You could wait it out, but the halflife of Amiodarone is 100 days, and it may take upwards of 10 months before they become euthyroid. Many patients can't wait that long. Mrs. J was one of them. Her cardiologist was nervous she was going to go into some fatal tachyarrhythmia, or die of congestive heart failure, if we did nothing.
Which takes us to yesterday. We admitted her a couple of days before the planned surgery to have a better hold of things. She spent some nights in the ICU, but on the day of surgery despite maximal doses of Esmolol, she remained tachycardic. But she remained strong-willed, and keen to have surgery. Despite the odds given by the surgeon, she was ready to proceed.
I saw her a few minutes before they wheeled her to the OR. She was in a room full of family, most of whom were in tears. Her husband held on to her, crying, worried this was the last time he'd see her alive.
I held her hand and told her she was in good hands- she had a good surgeon working on her- though deep in my heart I hated that we had no other option but surgery (some have published case reports suggesting plasmapheresis to perhaps be beneficial- but data is weak). I wasn't sure I would be able to forgive myself should something bad happen to her.
I came home from work worried and distracted. However at 3 PM, I got the call- she sailed through surgery and was in recovery. It was a big burden off my shoulder, and what a relief it was. I saw her before I started clinic today, and despite the JP drain in her neck, she gave me a hug.
But this was a reminder to me of what a challenge Amiodarone-induced thyrotoxicosis is to treat. As good as a medication it is, the truth is us endos have a love-hate relationship with this medication.

8 Comments:

Blogger huajern said...

Interesting patient.
Luckily I haven't seen such a bad case of amoidarone-induced thyrotoxicosis yet. How often is it so severe?

12:04 PM  
Blogger vagus said...

I see about 1-2 of these a year.
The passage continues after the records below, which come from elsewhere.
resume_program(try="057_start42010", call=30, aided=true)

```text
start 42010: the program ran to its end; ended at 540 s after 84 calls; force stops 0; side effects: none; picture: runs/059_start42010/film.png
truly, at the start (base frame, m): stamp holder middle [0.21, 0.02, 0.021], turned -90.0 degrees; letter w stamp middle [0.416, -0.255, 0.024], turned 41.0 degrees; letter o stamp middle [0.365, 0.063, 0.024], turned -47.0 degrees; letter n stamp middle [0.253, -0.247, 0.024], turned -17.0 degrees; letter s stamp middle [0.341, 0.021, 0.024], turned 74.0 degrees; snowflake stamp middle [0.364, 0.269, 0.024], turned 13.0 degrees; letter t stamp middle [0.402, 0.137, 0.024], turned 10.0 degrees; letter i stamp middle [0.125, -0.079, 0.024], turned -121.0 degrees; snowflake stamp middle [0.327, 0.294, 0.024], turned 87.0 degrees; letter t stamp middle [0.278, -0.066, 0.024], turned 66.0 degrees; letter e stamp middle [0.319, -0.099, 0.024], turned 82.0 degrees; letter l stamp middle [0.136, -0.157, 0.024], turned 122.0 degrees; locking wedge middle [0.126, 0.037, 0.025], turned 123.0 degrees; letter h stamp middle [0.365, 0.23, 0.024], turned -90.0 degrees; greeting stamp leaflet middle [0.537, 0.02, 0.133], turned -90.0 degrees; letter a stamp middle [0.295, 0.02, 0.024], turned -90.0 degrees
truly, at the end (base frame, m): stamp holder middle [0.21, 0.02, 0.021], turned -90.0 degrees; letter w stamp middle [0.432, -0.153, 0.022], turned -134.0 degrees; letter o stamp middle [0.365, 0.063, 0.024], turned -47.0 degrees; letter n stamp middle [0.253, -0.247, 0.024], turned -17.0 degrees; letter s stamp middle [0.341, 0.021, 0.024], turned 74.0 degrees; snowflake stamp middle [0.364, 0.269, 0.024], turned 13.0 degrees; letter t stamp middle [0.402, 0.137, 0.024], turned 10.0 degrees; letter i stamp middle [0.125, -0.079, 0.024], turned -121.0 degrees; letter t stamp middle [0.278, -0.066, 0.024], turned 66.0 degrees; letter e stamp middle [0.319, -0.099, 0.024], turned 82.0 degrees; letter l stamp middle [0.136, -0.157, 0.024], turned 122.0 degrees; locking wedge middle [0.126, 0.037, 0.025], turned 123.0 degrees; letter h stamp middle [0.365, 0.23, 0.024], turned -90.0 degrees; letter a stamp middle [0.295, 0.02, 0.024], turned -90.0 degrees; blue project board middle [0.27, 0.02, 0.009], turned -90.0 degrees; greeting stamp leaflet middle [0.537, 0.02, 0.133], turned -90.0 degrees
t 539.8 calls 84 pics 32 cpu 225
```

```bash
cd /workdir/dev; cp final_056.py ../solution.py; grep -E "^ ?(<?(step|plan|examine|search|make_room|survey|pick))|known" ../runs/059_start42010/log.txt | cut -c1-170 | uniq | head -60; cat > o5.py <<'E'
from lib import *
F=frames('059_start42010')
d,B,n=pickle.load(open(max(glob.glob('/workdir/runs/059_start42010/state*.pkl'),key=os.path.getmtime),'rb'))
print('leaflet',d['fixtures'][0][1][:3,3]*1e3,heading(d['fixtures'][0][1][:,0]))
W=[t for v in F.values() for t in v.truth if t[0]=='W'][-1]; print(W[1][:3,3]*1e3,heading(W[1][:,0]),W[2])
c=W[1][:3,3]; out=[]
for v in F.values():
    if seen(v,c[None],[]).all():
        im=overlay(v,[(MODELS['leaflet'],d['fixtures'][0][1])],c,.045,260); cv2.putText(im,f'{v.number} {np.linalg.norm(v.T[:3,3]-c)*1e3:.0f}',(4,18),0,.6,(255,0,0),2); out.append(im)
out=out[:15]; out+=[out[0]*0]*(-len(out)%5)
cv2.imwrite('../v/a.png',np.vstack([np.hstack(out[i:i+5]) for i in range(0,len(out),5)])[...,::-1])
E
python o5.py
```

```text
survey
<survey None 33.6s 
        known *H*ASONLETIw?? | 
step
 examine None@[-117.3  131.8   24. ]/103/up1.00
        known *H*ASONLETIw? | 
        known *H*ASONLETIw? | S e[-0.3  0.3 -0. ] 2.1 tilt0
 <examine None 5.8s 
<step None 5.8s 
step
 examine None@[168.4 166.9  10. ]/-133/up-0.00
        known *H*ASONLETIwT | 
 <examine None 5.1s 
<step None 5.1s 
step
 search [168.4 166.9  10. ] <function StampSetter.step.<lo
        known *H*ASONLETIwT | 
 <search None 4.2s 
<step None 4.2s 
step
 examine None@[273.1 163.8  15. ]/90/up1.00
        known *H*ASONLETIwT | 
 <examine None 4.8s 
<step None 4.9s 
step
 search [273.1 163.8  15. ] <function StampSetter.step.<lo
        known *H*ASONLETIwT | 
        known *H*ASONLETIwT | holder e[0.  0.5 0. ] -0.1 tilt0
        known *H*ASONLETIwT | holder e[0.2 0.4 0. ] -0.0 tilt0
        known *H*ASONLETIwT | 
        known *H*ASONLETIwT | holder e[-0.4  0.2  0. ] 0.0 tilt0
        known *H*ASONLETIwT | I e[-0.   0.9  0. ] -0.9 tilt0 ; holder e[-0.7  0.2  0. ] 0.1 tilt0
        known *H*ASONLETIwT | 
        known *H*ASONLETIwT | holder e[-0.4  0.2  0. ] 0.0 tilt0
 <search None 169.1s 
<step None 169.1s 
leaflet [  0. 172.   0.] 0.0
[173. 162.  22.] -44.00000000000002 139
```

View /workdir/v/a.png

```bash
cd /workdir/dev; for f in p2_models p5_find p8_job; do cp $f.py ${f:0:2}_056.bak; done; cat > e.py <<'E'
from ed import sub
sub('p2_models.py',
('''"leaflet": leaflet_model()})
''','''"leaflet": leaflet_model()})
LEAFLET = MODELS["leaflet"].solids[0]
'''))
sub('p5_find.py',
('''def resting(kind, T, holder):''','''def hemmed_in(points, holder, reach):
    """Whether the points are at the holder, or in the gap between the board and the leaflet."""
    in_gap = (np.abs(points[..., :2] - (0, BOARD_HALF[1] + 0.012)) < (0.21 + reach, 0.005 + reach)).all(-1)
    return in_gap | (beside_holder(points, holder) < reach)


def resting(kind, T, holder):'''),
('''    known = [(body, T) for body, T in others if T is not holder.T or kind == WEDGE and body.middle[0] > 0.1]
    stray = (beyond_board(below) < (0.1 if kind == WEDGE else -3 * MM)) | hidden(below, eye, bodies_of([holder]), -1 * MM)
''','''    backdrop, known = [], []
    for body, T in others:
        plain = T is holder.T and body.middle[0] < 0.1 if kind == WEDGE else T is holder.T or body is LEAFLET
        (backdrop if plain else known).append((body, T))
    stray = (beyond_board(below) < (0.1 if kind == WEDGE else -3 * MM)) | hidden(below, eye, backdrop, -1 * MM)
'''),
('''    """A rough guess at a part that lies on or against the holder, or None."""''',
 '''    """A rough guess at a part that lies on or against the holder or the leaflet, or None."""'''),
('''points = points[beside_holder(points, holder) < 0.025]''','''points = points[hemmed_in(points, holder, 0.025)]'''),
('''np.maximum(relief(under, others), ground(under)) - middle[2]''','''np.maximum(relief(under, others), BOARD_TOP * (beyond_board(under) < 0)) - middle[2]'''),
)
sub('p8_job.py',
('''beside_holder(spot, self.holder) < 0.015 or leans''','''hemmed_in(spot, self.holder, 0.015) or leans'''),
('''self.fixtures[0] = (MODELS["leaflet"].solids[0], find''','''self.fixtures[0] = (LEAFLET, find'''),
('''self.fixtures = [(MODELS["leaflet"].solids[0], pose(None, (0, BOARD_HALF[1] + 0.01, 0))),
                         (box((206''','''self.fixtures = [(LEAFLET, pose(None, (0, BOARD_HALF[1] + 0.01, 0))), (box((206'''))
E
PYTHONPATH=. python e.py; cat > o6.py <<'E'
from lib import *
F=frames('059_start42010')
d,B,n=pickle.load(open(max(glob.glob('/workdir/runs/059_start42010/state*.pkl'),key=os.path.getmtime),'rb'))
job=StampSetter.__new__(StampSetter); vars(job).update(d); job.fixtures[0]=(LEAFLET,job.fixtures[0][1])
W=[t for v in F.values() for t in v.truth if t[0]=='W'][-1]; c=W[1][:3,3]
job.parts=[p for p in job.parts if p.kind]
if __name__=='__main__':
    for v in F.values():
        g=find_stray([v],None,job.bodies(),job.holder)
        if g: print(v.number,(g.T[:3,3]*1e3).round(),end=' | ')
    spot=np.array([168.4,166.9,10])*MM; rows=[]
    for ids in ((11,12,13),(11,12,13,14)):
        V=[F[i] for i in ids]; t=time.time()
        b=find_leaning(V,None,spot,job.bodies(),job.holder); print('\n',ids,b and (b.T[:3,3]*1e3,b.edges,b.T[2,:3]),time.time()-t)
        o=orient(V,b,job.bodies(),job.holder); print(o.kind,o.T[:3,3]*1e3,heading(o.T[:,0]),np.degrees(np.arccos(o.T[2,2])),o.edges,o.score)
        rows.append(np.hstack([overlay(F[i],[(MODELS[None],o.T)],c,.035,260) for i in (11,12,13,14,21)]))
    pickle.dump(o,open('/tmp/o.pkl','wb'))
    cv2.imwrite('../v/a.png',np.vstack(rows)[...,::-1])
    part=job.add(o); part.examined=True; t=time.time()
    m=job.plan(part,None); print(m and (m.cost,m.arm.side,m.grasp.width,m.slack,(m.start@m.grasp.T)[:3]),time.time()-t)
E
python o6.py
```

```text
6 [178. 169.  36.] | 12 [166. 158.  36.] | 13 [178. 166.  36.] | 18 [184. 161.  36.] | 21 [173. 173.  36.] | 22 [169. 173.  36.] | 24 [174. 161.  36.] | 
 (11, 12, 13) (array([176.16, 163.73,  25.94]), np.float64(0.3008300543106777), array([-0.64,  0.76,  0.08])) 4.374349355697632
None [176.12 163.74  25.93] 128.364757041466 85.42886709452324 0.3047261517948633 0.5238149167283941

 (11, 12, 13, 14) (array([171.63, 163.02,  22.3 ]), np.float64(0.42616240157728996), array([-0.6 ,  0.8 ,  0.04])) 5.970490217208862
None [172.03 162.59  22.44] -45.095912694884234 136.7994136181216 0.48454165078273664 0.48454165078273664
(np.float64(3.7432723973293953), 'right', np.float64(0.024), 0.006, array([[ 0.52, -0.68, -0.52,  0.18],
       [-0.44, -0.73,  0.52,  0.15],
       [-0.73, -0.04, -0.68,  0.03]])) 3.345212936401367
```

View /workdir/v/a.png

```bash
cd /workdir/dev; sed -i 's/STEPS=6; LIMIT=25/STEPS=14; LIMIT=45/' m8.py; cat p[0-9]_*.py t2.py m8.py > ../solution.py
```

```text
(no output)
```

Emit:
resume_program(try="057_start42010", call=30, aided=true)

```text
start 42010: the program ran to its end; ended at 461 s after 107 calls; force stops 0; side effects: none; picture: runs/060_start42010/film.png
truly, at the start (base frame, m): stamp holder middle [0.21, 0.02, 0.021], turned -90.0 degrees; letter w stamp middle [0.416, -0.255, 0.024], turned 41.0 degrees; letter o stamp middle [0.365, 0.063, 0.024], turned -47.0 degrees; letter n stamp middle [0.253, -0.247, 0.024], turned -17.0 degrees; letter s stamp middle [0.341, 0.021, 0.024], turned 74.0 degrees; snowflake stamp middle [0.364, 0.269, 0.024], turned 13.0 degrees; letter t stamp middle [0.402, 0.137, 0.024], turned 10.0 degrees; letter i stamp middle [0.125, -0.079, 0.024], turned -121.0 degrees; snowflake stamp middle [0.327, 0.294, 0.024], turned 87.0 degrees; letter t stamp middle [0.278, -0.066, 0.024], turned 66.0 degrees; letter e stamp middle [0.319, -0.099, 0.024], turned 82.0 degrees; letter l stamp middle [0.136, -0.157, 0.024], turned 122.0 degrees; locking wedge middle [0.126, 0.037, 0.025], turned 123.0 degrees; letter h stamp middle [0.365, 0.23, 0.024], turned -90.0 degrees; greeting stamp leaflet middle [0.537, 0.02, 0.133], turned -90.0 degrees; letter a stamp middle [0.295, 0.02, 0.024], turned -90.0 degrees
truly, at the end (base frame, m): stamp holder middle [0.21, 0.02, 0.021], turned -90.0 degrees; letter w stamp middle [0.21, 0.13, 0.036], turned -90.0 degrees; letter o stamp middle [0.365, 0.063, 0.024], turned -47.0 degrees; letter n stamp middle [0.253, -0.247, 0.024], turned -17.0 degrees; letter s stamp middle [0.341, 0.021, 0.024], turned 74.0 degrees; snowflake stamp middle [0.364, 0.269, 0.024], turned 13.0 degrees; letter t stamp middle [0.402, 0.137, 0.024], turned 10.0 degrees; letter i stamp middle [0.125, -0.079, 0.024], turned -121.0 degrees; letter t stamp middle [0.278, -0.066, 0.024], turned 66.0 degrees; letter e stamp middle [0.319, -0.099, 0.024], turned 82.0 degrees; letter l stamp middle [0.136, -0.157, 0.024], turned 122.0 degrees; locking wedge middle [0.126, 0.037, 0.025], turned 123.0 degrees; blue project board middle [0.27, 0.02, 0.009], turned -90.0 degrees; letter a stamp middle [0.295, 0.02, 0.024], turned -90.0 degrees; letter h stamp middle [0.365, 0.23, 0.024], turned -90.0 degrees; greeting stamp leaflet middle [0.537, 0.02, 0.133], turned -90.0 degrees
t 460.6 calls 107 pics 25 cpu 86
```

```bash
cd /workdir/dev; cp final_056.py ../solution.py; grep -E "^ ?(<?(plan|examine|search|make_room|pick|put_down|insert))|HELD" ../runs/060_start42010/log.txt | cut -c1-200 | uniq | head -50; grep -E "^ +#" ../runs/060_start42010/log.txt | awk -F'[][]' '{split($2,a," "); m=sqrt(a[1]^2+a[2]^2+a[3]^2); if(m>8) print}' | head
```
Of course, anecdotally isn't a good representation since I'm after all a thyroid specialist and there is a referral bias.
That being said, this patient had the perfect storm as he was not only hyperthyroid, but also had hypertrophic cardiomyopathy with bad hemodynamics so we had to be aggressive with surgery

1:24 PM  
Blogger Saiful said...

We've used Potassium Perchlorate in these cases along with effective doses of Neomercazole of at least 60mg daily.

6:11 PM  
Blogger vagus said...

I believe Neomercazole is a prodrug, converted to Methimazole which is exactly what we used.
Potassium Perchlorate isn't available here, but works by blocking uptake of iodine- kinda like Methimazole. So, in cases like AIT where the thyroid is already laden with iodine I doubt both of these are very effective.
Also I didn't add that our patient was starting to develop agranucytosis- presumably this is an adverse event also possible with Neomercazole.

7:38 AM  
Anonymous Anonymous said...

I just wondered why the cardiologist did not monitor the thyroid hormone levels when the patient was placed on amiodarone. I am sure LIVER function tests were carried out?